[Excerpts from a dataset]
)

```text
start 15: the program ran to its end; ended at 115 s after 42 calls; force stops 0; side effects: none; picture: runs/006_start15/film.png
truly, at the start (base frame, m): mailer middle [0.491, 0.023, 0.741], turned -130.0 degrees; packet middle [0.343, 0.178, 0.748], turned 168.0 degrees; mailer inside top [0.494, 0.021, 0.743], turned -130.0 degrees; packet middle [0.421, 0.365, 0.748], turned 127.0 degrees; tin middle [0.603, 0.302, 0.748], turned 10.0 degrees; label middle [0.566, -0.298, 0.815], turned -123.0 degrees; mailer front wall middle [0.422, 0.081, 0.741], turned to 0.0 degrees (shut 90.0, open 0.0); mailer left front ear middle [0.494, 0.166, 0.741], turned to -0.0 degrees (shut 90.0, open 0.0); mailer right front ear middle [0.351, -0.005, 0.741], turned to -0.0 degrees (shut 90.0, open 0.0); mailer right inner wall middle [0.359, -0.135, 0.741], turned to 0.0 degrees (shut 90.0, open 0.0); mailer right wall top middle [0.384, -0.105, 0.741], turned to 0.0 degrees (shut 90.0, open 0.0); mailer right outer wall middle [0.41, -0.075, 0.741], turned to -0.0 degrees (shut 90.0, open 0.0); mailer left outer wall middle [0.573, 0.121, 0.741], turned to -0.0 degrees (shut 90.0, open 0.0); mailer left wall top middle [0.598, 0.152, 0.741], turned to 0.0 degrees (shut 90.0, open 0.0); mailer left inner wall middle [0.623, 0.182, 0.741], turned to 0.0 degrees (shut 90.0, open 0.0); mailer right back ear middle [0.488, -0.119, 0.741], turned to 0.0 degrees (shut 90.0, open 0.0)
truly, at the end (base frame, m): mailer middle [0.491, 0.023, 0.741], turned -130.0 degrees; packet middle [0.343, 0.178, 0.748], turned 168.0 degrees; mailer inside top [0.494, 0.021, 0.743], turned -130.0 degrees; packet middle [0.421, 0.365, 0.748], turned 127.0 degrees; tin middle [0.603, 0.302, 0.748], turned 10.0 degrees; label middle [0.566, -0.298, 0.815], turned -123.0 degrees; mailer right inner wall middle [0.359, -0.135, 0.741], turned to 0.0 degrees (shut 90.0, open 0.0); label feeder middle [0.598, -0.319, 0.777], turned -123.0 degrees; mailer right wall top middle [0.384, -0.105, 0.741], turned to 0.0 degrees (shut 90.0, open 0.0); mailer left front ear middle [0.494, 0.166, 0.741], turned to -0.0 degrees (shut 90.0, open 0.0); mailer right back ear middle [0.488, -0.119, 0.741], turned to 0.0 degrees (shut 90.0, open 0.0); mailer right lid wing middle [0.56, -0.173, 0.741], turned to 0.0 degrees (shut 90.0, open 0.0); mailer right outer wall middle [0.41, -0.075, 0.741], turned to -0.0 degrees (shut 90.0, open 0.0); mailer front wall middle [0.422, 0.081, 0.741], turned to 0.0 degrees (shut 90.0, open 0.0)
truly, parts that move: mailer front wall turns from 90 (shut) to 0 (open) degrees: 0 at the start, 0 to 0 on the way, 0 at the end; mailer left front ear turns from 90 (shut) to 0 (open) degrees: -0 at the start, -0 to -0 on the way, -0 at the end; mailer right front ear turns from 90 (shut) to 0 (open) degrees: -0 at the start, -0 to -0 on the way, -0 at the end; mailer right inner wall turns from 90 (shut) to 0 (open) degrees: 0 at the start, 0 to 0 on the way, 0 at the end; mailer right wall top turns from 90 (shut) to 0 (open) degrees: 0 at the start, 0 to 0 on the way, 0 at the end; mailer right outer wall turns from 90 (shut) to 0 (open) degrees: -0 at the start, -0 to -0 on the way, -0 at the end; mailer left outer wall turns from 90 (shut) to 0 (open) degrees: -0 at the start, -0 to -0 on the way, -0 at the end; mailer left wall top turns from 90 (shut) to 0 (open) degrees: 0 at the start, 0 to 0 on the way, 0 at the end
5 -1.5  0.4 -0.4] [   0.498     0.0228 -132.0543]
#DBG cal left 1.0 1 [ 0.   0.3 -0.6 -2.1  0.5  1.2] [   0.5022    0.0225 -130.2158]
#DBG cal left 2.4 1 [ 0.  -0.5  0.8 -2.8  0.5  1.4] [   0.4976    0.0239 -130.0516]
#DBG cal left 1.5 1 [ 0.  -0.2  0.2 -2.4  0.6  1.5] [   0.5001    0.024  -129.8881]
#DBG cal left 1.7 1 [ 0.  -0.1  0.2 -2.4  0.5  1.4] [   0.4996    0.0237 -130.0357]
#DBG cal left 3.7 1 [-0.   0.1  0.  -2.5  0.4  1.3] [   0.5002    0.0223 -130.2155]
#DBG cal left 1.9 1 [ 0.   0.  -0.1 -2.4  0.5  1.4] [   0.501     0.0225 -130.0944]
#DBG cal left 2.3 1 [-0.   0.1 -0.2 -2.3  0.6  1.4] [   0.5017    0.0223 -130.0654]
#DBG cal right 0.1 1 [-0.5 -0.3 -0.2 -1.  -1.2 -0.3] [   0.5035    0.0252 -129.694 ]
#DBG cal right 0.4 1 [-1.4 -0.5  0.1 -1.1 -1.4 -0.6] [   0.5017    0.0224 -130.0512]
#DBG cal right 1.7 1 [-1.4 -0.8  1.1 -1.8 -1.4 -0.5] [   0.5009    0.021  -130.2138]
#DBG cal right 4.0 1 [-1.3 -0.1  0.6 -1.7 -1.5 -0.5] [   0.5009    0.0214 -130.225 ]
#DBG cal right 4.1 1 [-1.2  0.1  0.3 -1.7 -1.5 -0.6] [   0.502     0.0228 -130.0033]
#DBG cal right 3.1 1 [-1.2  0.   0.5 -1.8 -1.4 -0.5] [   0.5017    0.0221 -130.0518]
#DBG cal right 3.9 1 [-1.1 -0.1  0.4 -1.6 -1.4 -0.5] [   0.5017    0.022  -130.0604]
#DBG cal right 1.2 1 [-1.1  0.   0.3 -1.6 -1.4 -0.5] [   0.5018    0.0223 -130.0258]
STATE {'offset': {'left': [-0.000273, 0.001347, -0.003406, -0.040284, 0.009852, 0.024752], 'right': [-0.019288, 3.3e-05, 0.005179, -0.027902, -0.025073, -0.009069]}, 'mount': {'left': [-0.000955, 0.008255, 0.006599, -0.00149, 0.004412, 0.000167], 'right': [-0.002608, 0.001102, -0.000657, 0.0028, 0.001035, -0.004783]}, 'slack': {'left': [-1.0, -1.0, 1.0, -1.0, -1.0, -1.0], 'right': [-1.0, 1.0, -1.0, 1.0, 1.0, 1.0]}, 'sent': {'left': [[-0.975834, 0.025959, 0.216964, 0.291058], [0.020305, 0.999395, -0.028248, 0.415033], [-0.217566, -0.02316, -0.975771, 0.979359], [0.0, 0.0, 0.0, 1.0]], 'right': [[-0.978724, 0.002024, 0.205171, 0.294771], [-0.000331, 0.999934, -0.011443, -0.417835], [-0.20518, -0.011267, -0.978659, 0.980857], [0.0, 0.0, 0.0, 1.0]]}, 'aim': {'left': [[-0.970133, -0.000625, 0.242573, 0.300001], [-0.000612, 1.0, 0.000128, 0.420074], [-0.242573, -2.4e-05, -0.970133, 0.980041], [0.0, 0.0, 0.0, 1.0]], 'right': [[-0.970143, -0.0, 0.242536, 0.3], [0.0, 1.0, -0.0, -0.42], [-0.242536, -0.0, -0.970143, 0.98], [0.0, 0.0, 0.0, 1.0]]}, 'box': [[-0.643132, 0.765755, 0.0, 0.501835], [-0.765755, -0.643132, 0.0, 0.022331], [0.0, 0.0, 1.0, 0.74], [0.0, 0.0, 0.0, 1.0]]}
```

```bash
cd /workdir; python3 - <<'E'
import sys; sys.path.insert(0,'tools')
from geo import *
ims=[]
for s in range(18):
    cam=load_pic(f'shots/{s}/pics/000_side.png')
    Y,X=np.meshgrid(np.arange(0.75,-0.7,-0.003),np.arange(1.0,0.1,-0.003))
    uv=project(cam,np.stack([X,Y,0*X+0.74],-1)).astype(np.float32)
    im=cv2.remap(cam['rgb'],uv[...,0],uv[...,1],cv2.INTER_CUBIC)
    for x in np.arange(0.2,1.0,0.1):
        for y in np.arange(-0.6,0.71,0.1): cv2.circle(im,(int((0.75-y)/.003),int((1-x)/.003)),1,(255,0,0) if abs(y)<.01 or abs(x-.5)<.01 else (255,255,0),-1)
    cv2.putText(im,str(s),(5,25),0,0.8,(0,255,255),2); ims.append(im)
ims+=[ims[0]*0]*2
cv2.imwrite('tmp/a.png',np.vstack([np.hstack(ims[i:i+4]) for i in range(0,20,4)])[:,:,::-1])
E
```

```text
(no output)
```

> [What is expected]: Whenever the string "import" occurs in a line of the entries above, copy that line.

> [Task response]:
import sys; sys.path.insert(0,'tools')
from geo import *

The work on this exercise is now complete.